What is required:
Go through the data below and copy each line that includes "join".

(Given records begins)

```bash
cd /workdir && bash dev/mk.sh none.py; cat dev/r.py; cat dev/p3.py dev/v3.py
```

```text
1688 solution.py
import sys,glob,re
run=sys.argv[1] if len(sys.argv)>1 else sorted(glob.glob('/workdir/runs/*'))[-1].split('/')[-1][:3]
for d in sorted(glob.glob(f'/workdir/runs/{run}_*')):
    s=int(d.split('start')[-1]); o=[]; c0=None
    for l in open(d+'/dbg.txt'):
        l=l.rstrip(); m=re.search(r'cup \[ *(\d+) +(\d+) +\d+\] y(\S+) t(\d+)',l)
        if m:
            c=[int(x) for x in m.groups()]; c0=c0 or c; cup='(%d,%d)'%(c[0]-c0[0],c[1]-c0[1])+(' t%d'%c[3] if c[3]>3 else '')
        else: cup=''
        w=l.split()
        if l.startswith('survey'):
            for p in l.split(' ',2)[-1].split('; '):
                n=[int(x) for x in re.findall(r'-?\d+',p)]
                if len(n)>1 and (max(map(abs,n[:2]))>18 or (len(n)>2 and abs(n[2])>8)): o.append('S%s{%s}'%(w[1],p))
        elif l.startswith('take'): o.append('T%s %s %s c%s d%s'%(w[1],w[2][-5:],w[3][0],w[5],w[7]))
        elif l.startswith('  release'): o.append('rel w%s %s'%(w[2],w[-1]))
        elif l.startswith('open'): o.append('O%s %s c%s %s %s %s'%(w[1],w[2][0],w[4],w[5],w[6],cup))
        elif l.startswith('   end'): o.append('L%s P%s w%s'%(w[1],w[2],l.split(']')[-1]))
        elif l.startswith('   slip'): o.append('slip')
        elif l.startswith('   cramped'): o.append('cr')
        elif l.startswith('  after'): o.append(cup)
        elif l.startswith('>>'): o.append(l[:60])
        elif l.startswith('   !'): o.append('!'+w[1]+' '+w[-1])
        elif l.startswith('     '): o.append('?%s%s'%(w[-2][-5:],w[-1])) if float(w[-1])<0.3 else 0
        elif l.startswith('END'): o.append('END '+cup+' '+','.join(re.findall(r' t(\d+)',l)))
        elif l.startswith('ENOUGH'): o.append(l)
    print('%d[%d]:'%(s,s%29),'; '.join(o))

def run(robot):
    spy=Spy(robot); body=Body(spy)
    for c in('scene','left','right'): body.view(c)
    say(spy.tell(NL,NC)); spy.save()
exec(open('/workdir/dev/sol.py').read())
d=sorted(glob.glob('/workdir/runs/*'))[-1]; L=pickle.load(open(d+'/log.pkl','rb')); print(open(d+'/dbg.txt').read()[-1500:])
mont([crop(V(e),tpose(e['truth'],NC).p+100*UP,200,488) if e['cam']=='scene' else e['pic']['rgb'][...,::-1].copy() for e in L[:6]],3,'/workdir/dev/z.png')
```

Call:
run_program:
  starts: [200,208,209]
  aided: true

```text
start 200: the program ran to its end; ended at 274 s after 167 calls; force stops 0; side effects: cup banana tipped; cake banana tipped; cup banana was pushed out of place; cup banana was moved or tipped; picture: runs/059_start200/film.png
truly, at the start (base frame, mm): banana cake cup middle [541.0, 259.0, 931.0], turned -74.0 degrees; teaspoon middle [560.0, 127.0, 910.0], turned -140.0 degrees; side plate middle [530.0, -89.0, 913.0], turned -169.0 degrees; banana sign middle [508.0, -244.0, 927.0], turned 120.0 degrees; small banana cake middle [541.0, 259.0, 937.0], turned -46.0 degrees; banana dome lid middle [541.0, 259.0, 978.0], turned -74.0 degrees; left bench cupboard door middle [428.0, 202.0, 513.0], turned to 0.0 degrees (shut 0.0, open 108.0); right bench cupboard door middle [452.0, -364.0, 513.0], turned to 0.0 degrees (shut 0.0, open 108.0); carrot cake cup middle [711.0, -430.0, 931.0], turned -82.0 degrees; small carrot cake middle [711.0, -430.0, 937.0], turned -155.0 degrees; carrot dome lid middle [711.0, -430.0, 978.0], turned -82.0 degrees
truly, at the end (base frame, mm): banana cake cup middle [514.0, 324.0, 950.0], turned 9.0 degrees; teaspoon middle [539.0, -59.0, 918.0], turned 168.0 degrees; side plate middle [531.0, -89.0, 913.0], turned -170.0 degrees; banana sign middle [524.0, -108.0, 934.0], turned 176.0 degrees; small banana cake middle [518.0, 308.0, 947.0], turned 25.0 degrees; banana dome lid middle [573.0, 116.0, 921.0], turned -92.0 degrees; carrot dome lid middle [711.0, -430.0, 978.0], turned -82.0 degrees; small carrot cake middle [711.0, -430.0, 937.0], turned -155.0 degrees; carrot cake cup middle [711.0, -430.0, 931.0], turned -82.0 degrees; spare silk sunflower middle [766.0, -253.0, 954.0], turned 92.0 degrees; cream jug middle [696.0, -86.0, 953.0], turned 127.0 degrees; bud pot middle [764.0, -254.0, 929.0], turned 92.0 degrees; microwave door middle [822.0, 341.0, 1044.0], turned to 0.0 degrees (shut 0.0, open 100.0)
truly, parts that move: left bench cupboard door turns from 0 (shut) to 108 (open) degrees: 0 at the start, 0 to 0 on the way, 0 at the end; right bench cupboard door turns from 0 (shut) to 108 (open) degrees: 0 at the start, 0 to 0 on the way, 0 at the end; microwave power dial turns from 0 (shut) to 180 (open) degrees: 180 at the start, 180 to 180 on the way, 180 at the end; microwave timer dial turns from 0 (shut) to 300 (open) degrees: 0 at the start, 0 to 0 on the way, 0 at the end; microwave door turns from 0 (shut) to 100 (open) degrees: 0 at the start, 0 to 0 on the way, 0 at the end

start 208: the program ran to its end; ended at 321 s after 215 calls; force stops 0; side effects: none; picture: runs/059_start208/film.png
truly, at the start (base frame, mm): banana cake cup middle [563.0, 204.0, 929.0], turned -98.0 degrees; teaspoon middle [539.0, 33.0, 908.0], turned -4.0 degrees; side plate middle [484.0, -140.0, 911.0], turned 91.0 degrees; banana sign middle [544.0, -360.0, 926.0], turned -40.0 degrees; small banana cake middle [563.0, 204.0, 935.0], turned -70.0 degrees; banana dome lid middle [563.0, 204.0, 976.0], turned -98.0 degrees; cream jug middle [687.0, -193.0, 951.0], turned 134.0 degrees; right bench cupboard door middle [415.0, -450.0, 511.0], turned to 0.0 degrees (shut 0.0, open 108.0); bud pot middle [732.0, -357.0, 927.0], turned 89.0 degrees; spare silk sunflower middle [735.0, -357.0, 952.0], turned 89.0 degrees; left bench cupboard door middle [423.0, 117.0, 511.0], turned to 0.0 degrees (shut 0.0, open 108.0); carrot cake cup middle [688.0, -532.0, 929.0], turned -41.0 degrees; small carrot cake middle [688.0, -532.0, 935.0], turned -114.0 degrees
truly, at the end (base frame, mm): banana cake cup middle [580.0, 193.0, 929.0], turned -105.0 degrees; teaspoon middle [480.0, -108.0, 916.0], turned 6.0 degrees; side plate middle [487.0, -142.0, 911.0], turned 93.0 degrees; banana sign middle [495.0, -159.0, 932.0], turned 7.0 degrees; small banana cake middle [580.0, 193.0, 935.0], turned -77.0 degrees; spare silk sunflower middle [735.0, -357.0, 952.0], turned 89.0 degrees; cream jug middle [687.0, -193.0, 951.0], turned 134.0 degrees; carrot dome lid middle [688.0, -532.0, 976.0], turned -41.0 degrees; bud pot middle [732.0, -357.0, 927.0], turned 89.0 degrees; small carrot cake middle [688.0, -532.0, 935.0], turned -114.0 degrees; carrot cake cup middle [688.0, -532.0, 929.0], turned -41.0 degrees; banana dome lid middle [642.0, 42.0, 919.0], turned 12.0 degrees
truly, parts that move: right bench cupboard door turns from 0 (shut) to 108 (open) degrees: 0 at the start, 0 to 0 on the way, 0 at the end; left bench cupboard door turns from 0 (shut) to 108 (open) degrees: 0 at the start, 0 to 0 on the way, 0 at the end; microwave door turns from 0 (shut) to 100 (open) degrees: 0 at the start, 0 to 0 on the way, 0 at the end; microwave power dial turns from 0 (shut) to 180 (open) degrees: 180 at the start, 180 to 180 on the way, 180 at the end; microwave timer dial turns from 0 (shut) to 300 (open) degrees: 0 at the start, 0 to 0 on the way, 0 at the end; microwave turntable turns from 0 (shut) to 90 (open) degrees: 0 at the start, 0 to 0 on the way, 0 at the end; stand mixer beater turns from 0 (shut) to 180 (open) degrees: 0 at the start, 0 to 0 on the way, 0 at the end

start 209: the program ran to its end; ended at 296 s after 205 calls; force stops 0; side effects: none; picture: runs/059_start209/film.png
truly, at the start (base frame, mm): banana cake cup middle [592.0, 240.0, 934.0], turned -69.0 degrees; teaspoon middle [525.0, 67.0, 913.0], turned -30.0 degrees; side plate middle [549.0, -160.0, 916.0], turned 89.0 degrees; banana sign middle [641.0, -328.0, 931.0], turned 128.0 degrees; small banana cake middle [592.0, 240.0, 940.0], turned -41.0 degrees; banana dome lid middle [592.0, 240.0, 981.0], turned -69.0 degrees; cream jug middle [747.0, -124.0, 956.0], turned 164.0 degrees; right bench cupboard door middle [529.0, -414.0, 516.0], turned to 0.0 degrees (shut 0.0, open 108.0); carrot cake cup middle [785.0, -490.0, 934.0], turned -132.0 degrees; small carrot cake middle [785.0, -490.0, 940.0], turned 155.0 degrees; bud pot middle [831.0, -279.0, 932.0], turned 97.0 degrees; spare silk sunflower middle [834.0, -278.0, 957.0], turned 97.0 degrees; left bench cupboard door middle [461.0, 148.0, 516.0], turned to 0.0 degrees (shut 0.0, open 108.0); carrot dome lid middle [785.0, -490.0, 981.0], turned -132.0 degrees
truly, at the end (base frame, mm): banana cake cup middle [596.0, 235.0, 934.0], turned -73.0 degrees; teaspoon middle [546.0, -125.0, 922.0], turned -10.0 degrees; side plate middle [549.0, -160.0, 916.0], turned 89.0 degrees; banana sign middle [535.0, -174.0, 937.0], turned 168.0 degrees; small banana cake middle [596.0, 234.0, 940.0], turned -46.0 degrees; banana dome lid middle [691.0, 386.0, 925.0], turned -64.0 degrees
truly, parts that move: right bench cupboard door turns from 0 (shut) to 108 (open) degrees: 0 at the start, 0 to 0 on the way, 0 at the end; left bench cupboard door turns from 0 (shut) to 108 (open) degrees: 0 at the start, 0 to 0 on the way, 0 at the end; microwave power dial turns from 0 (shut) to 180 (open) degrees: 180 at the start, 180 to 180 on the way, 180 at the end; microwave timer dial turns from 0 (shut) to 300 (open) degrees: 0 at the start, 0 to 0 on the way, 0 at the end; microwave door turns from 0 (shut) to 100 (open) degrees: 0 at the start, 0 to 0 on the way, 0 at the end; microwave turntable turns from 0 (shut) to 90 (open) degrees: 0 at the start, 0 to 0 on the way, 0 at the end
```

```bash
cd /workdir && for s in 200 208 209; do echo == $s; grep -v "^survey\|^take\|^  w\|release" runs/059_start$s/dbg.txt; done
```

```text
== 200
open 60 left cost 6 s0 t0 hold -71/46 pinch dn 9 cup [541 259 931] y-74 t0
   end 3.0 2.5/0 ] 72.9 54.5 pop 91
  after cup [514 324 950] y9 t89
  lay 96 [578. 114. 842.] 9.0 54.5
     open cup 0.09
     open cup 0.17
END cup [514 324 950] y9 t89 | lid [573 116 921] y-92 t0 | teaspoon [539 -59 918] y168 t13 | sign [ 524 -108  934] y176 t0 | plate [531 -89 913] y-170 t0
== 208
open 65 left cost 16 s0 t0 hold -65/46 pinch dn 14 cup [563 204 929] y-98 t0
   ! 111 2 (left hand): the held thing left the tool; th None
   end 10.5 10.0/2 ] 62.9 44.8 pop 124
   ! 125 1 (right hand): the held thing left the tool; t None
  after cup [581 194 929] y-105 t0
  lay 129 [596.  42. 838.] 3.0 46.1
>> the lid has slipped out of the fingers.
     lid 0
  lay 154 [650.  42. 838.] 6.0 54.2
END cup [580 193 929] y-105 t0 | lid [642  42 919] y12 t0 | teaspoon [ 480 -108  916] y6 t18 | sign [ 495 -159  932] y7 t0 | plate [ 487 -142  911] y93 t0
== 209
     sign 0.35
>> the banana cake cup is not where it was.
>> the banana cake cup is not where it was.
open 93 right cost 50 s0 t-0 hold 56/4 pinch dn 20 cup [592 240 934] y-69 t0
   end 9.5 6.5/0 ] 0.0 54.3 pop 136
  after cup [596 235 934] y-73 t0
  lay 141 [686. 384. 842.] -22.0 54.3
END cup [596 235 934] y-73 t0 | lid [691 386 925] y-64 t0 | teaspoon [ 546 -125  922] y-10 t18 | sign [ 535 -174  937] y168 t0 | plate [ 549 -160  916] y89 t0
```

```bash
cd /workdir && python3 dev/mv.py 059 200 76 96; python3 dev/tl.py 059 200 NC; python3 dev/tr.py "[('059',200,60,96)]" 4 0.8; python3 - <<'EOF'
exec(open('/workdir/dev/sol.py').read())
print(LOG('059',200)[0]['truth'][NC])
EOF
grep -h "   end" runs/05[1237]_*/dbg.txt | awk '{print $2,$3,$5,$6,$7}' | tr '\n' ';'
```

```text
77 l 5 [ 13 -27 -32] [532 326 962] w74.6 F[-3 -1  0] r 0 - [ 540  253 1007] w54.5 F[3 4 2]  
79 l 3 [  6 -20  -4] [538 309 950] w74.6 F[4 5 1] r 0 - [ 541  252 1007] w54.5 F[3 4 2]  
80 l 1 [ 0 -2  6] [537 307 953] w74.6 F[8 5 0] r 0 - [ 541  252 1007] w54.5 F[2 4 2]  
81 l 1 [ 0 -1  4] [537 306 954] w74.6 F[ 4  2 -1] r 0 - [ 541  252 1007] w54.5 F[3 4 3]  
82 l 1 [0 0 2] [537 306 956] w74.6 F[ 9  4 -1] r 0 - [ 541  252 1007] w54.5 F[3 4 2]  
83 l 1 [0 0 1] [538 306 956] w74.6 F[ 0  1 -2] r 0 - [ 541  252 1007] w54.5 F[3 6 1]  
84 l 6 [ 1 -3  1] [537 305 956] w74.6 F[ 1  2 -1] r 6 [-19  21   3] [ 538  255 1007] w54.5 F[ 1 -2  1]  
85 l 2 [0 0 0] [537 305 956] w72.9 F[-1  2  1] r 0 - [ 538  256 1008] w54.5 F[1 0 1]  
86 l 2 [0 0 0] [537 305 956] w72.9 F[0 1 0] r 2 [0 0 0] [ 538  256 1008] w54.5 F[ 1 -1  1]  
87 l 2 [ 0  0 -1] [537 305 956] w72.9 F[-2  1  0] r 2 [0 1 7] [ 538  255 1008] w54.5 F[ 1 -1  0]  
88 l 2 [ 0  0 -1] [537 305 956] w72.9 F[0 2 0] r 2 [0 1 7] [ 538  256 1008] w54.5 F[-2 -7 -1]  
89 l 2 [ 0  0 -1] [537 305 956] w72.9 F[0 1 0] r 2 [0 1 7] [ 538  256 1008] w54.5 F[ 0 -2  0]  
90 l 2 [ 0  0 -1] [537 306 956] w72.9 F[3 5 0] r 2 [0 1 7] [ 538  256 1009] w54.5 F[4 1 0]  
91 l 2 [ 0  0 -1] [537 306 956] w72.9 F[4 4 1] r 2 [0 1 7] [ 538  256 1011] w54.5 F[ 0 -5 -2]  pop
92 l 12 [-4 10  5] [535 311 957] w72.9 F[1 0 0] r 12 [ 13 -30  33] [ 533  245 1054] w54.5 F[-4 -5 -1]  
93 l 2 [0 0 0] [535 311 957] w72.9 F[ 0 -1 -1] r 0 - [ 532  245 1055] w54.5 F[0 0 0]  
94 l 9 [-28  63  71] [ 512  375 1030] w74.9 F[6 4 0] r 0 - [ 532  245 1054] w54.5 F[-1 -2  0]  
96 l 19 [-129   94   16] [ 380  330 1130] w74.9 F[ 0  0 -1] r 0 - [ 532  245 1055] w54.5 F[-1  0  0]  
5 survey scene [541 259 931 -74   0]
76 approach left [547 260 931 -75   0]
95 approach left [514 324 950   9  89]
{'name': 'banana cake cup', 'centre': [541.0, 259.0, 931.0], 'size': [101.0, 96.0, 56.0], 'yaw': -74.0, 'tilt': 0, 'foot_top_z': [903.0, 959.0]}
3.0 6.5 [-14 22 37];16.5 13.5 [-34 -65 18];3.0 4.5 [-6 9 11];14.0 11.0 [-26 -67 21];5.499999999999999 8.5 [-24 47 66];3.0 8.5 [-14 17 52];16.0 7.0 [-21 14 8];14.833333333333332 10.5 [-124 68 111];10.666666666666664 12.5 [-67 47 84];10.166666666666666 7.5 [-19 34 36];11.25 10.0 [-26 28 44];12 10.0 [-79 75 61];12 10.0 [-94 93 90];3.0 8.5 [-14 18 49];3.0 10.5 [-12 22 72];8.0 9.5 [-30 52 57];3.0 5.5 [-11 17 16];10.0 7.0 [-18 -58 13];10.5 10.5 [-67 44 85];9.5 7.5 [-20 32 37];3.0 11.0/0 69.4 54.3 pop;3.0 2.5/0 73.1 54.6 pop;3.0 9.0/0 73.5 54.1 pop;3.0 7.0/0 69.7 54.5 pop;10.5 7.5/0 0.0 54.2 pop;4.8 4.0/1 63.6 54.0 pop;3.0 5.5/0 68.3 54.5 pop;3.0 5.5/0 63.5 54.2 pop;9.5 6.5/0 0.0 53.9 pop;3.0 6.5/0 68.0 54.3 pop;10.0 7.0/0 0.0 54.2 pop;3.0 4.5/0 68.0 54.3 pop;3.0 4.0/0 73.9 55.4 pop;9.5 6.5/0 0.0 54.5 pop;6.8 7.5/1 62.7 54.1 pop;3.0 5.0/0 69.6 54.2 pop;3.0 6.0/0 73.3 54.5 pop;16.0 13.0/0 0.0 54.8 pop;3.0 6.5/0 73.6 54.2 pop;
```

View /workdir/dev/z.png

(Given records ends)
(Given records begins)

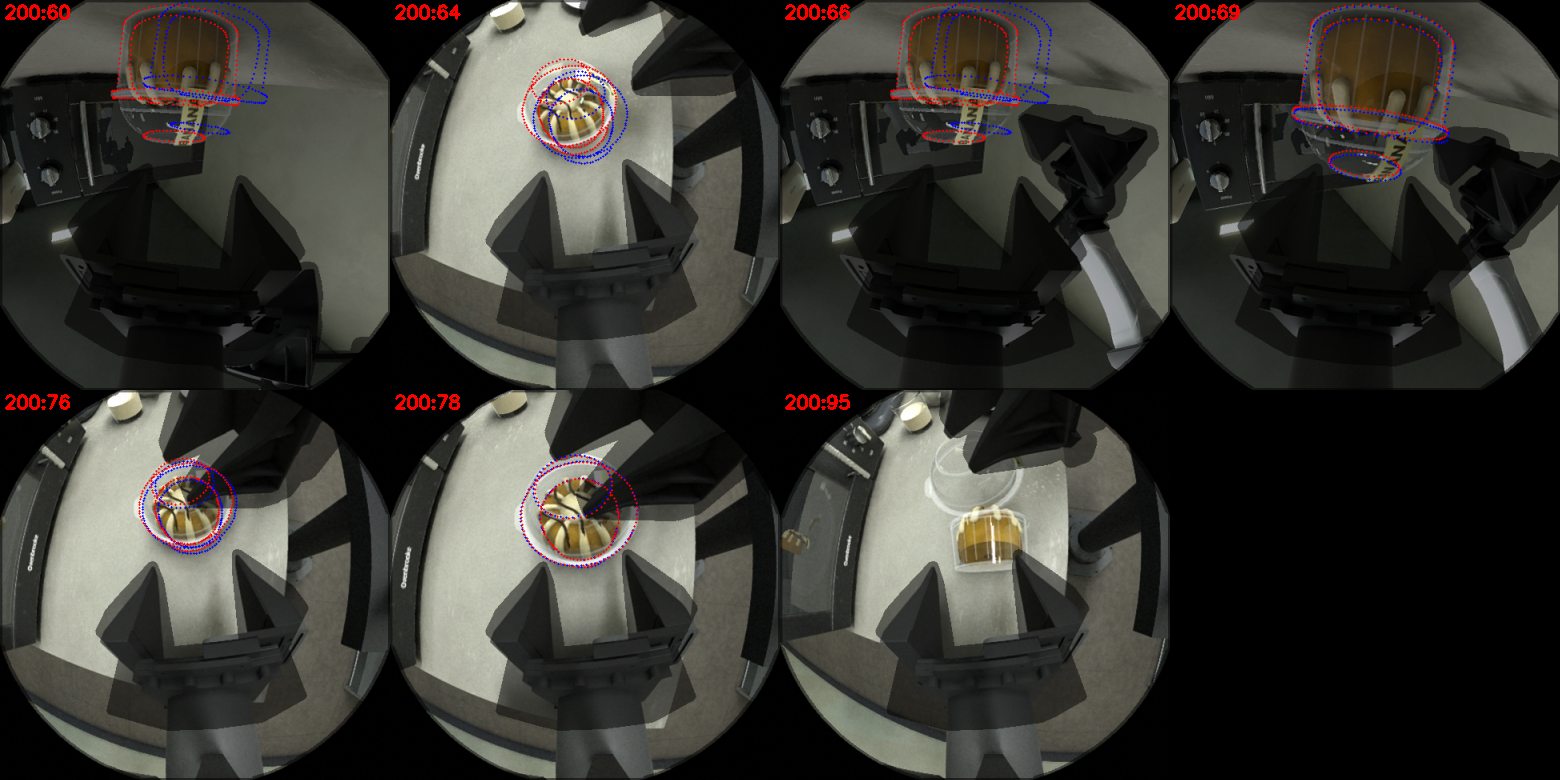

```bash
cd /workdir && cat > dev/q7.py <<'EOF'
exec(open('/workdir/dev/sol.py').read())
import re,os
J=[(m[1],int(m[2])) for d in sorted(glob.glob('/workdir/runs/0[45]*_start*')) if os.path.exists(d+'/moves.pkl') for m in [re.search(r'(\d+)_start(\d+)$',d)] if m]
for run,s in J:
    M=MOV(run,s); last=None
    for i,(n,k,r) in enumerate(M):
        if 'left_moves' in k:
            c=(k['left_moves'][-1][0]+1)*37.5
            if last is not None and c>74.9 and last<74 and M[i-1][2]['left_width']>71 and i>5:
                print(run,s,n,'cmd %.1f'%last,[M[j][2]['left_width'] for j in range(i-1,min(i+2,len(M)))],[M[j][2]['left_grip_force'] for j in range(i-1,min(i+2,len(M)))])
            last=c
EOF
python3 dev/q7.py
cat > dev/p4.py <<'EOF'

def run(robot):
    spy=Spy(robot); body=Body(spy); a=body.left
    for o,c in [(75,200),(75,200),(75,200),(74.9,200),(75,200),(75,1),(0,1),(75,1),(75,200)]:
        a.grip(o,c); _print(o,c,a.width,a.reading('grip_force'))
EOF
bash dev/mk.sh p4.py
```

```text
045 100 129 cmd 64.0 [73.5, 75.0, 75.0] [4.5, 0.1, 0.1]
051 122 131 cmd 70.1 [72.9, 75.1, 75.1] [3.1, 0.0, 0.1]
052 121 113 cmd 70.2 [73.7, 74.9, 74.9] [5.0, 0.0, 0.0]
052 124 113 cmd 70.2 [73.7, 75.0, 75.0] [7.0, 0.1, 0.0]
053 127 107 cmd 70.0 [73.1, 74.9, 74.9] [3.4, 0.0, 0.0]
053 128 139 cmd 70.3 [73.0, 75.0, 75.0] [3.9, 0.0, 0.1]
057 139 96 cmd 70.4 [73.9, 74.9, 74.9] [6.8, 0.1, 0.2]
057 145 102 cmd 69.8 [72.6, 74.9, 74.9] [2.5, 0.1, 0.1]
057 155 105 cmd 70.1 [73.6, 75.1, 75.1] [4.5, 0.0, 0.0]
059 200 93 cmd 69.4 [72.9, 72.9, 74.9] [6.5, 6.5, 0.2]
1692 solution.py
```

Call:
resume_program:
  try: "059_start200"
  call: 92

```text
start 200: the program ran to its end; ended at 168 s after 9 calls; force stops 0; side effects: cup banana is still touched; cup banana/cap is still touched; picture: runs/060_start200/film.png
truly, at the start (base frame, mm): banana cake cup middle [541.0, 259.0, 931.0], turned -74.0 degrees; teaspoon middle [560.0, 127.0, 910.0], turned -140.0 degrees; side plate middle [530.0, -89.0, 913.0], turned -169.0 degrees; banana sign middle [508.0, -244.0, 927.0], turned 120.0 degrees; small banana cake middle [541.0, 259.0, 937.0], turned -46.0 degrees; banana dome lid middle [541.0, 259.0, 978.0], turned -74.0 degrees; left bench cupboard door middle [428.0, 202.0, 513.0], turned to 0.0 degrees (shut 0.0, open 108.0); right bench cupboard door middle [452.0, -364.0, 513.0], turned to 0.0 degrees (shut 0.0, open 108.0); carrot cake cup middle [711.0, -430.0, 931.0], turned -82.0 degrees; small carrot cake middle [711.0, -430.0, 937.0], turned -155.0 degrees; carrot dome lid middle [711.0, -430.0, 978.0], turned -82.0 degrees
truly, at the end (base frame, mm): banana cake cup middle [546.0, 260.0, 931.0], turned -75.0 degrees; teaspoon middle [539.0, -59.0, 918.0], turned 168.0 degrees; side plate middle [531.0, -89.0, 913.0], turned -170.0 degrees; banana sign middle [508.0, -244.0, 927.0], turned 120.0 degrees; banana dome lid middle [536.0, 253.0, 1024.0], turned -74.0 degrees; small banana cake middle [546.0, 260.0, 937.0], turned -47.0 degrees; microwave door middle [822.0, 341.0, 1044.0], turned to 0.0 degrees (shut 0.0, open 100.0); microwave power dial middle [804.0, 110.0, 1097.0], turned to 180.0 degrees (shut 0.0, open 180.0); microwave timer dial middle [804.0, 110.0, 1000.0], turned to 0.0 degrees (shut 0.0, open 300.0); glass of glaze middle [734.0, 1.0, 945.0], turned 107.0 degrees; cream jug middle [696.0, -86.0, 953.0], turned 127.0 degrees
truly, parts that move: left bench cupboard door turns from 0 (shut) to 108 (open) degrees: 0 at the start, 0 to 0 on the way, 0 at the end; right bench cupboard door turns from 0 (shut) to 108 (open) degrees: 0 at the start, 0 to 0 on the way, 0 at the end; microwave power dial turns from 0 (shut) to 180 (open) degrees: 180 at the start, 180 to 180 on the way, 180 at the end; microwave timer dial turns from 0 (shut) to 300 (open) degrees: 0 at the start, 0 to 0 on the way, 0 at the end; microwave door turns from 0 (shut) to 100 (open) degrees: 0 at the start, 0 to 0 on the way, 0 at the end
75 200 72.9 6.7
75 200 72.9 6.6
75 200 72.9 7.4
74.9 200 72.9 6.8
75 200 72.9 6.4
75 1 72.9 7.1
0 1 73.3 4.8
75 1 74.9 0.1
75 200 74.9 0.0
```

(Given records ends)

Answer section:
        elif l.startswith('END'): o.append('END '+cup+' '+','.join(re.findall(r' t(\d+)',l)))
    print('%d[%d]:'%(s,s%29),'; '.join(o))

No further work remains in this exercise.